The facts I proceed to quote may also be taken as a supplement to that chapter. Wundt writes:
"When we wait with strained attention for a stimulus, it will often happen that instead of registering the stimulus, we react upon some entirely different impression,--and this not through confounding the one with the other. On the contrary, we are perfectly well aware at the moment of making the movement that we respond to the wrong stimulus. Sometimes even, though not so often, the latter may be another kind of sensation altogether,--one may, for example, in experimenting with sound, register a flash of light, produced either by accident or design. We cannot well explain these results otherwise than by assuming that the strain of the attention towards the impression we expect coexists with a preparatory innervation of the motor centre for the reaction, which innervation the slightest shock then suffices to turn into an actual discharge. This shock may be given by any chance impression, even by one to which we never intended to respond. When the preparatory innervation has once reached this pitch of intensity, the time that intervenes between the stimulus and the contraction of the muscles which react, may become vanishingly small."[350]
"The perception of an impression is facilitated when the impression is preceded by a warning which announces beforehand that it is about to occur. This case is realized whenever several stimuli follow each other at equal intervals,--when, e.g. we note pendulum movements by the eye, or pendulum-strokes by the ear. Each single stroke forms here the signal for the next, which is thus met by a fully prepared attention. The same thing happens when the stimulus to be perceived is preceded, at a certain interval, by a single warning: the time is always notably shortened.... I have made comparative observations on reaction-time with and without a warning signal.
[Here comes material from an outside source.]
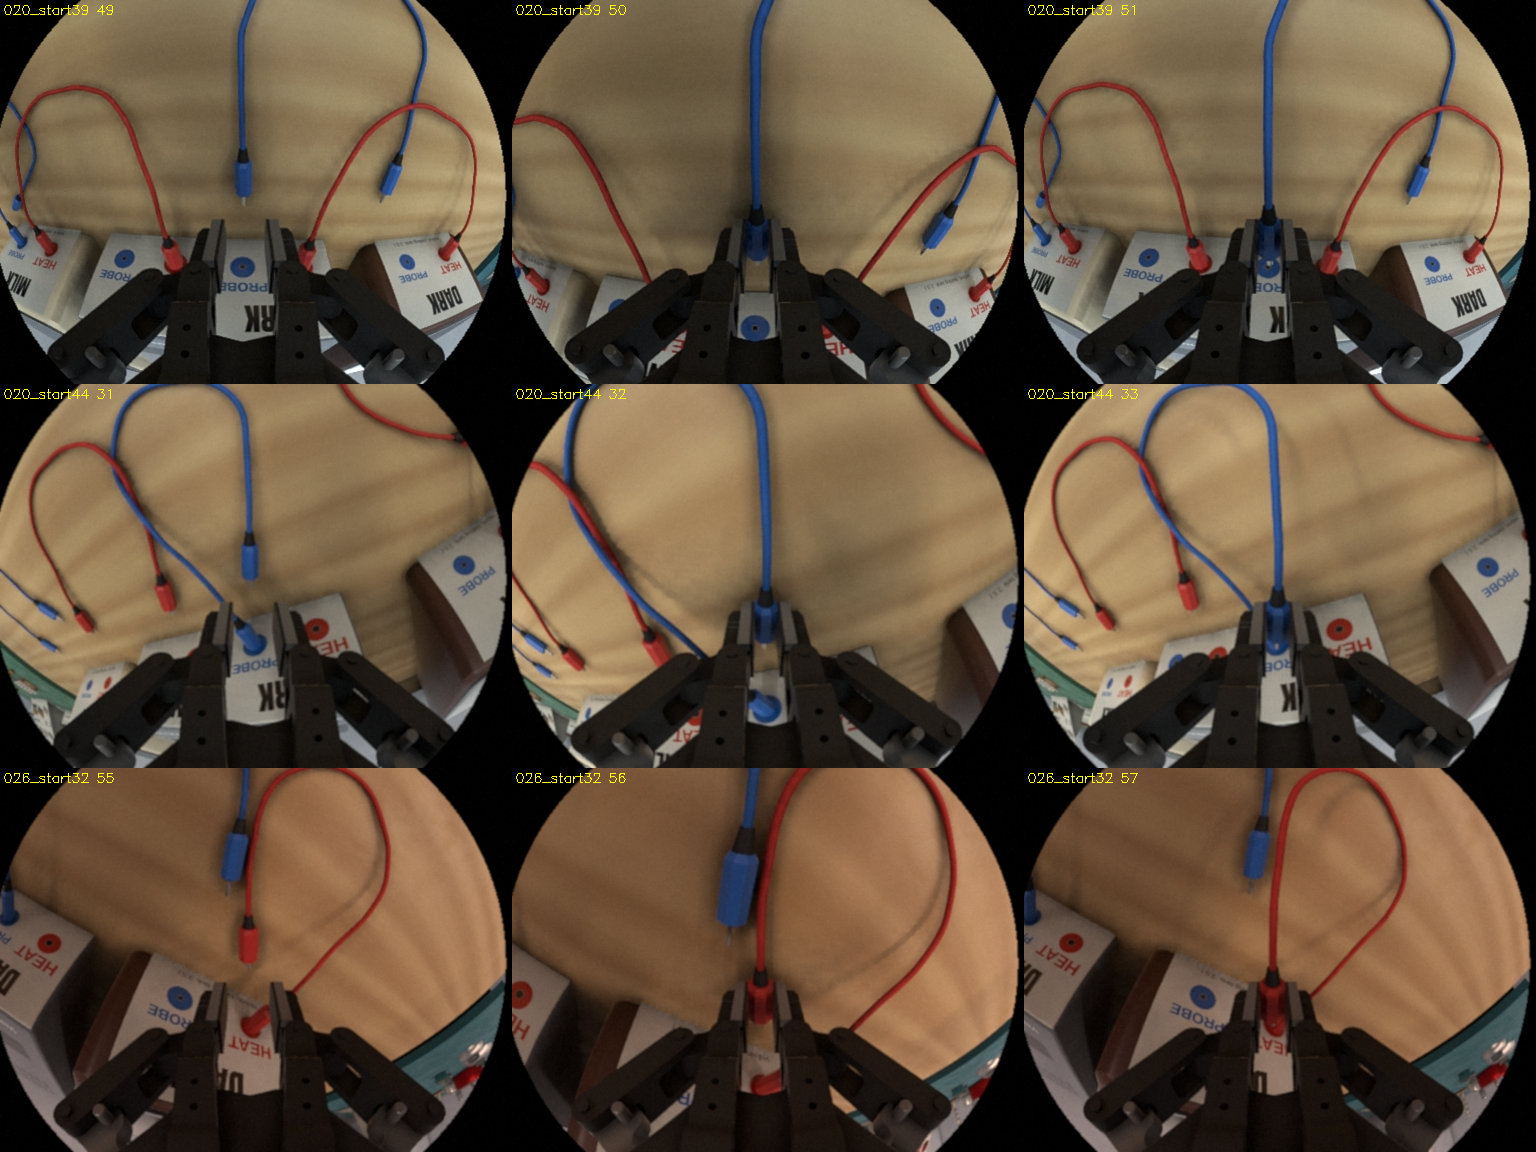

The impression to be reacted on was the sound made by the dropping of a ball on the board of the 'drop apparatus.'... In a first series no warning preceded the stroke of the ball; in the second, the noise made by the apparatus in liberating the ball served as a signal.... Here are the averages of two series of such experiments:
Height of Fall. Average. Mean Error. No. of Expts.
25 cm. {No warning 0.253 0.051 13 {Warning 0.076 0.060 17
5 cm. {No warning 0.266 0.036 14 {Warning 0.175 0.035 17
"... In a long series of experiments, (the interval between warning and stimulus remaining the same) the reaction-time grows less and less, and it is possible occasionally to reduce it to a vanishing quantity (a few thousandths of a second), to zero, or even to a negative value.[351]... The only ground that we can assign for this phenomenon is _the preparation (vorbereitende Spannung) of the attention_. It is easy to understand that the reaction-time should be shortened by this means; but that it should sometimes sink to zero and even assume negative values, may appear surprising. Nevertheless this latter case is also explained by what happens in the simple reaction-time experiments" just referred to, in which, "when the strain of the attention has reached its climax, the movement we stand ready to execute escapes from the control of on will, and we register a wrong signal. In these other experiments, in which a warning foretells the moment of the stimulus, it is also plain that attention accommodates itself so exactly to the latter's reception that _no sooner is it objectively given than it is fully apperceived, and with the apperception the motor discharge coincides_."[352]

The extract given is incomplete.